How was your trip?

How was your trip?

On June 3, twenty people from five Baltimore area churches traveled to the province of San Pedro de Macorís in the Dominican Republic to spend 6 days together with Dominican Christians in mission. Lansdowne UMC was represented by myself, as well as Greg and Kathy Brown. With the hope of providing a more full presentation later in the summer, I’d like to offer a few reflections on the week.

“How was your trip?” It’s a question that each team member encounters upon returning home. It’s almost always asked by caring individuals who, in addition to wanting to welcome us home, are genuine in their desire to hear about the mission. I confess that I have struggled to answer this question every year of the 10 years that I’ve traveled to the “DR,” simply because of the complexities of our experience. The trip can be truly overwhelming physically, emotionally, and spiritually. For this reason, beginning in the middle of our week in the DR, as a team we begin to think about how we’ll answer the question upon returning.

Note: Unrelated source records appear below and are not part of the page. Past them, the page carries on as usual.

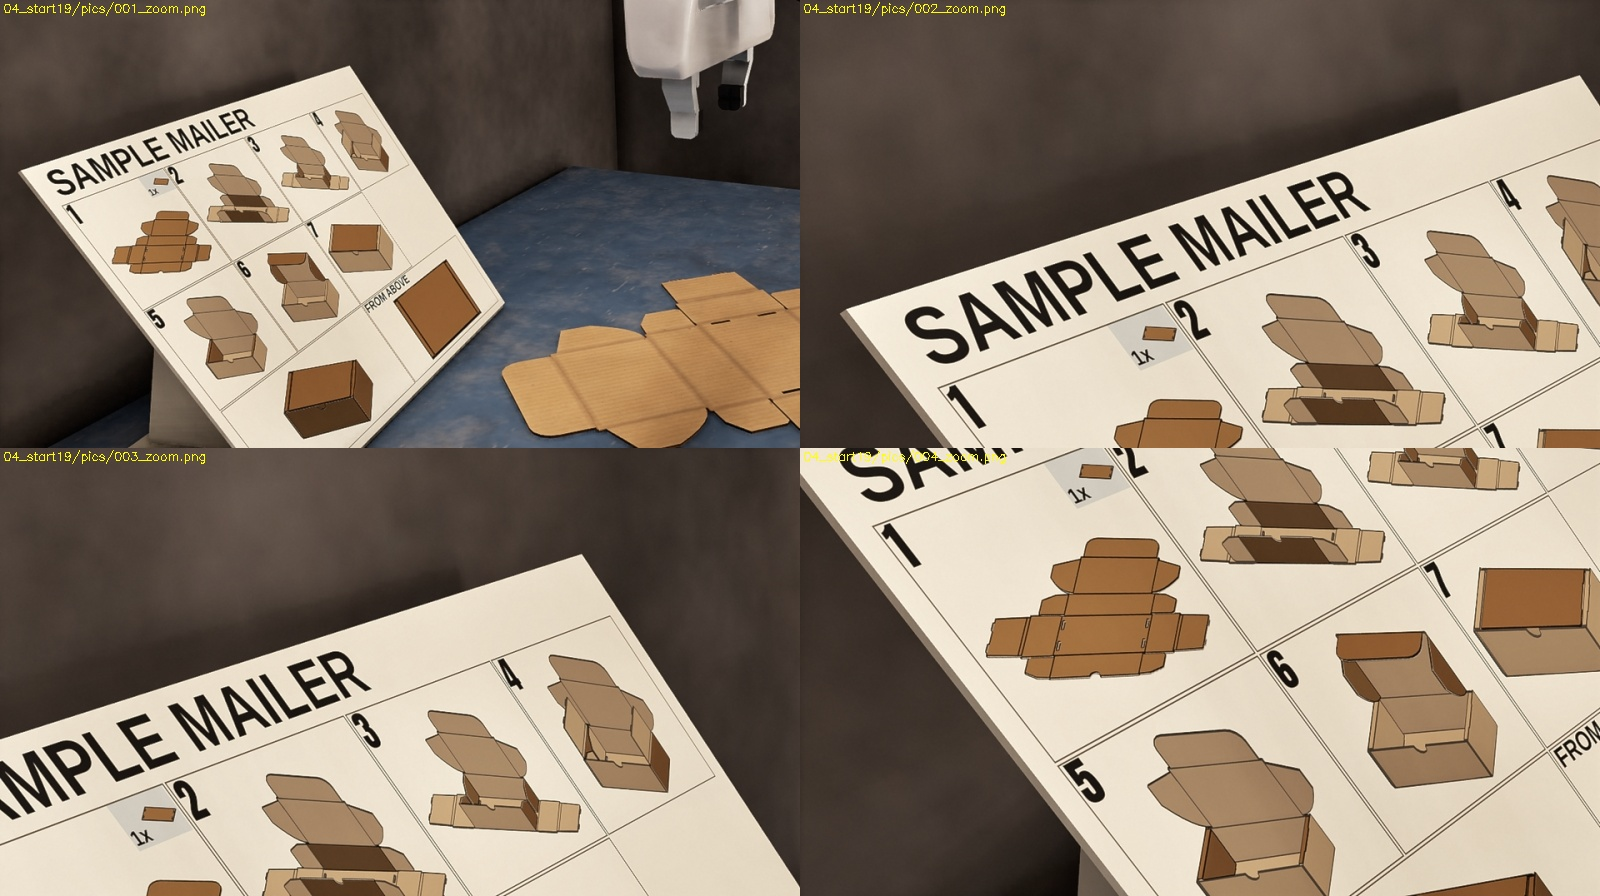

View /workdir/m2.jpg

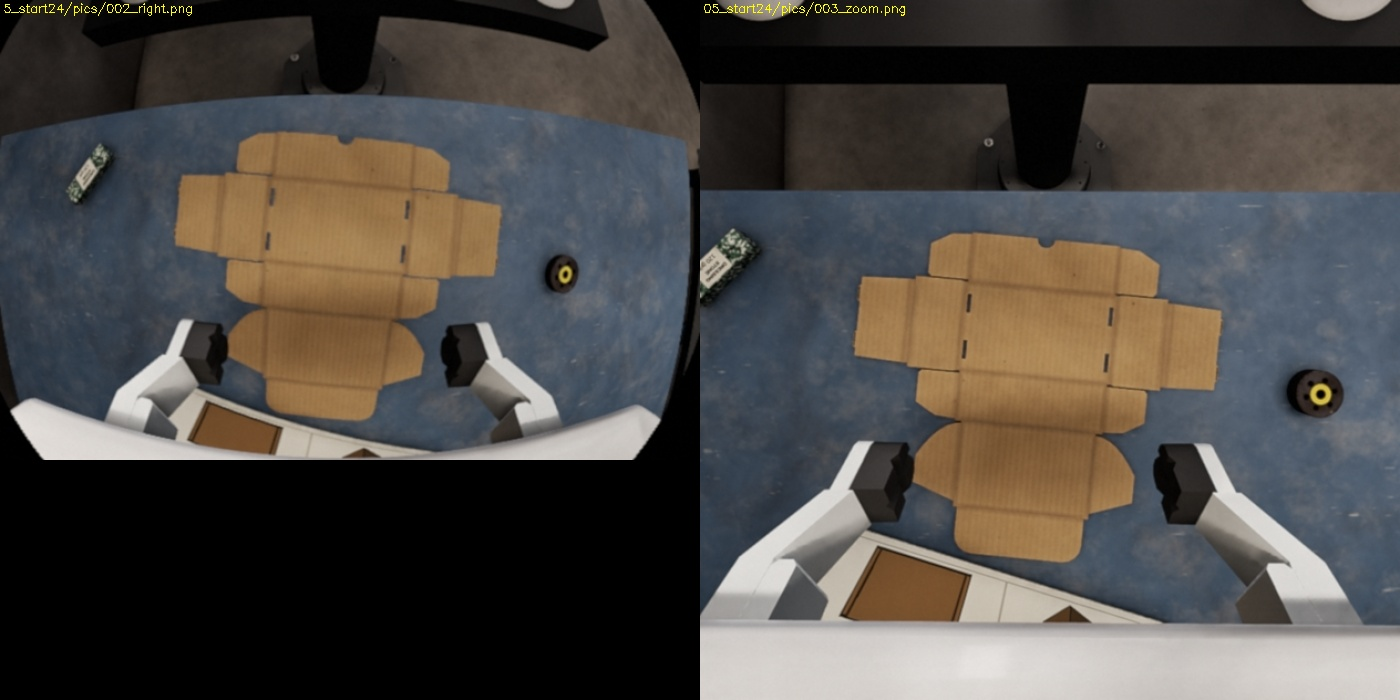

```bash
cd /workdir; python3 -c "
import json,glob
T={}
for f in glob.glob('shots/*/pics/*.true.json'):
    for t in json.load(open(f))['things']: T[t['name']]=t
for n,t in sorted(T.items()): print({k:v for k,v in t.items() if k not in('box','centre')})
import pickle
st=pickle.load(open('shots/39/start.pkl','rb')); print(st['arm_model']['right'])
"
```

My favorite response was by a college student who came on the trip for the first time last year. She said, “It was great! I cried every day.” Although a lot of explaining is still necessary, this response captures the paradoxical essence of the trip.

“It was great…” There are some ways in which the trip was (and tends to be) overwhelmingly good. Despite the pressures we encounter– the heat, the long days, and the language barrier, to name a few– year after year I see people rising to the challenges of corralling Dominican children, or conducting a medical clinic in a 90 degree heat that is very much not a “dry heat.” Then there are the friendships that form, not just among the Americans, although that is a wonderful thing, but also between us and the “other half” of our mission team– those Dominican Christians without whom we could hardly do anything of value. With the help of our friends, though, we are able to do some really phenomenal work. We organized and conducted medical clinics around some of the poorest areas of the province. We ministered to hundreds of children, fed hundreds of families, and provided dozens of beds for people in need.

A donated bed being taken into the home of a Dominican sugarcane cutter.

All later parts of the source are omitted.